A hydrogen sensor is a gas detector that detects the presence of hydrogen. They contain micro-fabricated point-contact hydrogen sensors and are used to locate hydrogen leaks. They are considered low-cost, compact, durable, and easy to maintain as compared to conventional gas detecting instruments.

==Key issues==
There are five key issues with hydrogen detectors:

- Reliability: Functionality should be easily verifiable.
- Performance: Detection 0.5% hydrogen in air or better
- Response time < 1 second.
- Lifetime: At least the time between scheduled maintenance.
- Cost: Goal is $5 per sensor and $30 per controller.

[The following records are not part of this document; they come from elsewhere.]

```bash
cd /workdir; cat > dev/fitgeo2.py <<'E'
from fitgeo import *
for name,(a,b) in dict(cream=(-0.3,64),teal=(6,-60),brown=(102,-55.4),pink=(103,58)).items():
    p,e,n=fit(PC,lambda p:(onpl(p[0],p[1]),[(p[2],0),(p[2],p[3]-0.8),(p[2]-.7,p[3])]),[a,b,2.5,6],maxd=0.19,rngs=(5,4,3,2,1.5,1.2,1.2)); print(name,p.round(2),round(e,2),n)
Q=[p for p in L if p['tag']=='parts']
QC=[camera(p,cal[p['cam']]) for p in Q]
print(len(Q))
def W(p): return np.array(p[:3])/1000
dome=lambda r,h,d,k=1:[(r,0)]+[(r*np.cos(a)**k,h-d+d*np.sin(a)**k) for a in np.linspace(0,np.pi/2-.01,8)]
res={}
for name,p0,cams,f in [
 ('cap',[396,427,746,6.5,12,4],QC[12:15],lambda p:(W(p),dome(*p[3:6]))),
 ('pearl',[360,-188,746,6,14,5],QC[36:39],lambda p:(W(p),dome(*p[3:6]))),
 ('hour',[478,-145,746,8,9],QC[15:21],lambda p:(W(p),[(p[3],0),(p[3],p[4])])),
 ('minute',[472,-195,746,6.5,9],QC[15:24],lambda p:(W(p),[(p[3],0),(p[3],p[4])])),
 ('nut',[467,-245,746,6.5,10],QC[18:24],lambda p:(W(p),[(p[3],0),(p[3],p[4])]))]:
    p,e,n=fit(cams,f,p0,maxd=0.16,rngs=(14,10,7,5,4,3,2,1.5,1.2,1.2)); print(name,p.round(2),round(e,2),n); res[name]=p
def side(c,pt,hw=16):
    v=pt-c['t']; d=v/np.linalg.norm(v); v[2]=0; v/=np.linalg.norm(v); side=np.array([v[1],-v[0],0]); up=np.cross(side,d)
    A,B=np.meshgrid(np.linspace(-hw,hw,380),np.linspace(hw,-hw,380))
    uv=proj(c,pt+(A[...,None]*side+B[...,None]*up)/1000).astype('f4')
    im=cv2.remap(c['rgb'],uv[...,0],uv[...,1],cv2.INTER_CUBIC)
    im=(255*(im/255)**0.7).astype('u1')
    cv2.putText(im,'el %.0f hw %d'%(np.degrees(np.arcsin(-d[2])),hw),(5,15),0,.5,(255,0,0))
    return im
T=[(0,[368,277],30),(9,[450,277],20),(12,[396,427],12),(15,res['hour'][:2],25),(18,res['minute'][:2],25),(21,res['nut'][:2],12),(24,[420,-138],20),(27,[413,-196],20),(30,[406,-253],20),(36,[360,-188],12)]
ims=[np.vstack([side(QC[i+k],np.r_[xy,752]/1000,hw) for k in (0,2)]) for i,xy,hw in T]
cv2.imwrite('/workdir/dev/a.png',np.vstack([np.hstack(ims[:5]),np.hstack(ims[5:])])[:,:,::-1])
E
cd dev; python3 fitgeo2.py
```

===Additional requirements===
- Measurement range coverage of 0.1–10.0% concentration
- Operation in temperatures of −30 °C to 80 °C
- Accuracy within 5% of full scale
- Function in an ambient air gas environment within a 10–98% relative humidity range
- Resistance to hydrocarbon and other interference.
- Lifetime greater than 10 years

==Types of microsensors==
There are various types of hydrogen microsensors, which use different mechanisms to detect the gas. Palladium is used in many of these, because it selectively absorbs hydrogen gas and forms the compound palladium hydride. Palladium-based sensors have a strong temperature dependence which makes their response time too large at very low temperatures. Palladium sensors have to be protected against carbon monoxide, sulfur dioxide and hydrogen sulfide.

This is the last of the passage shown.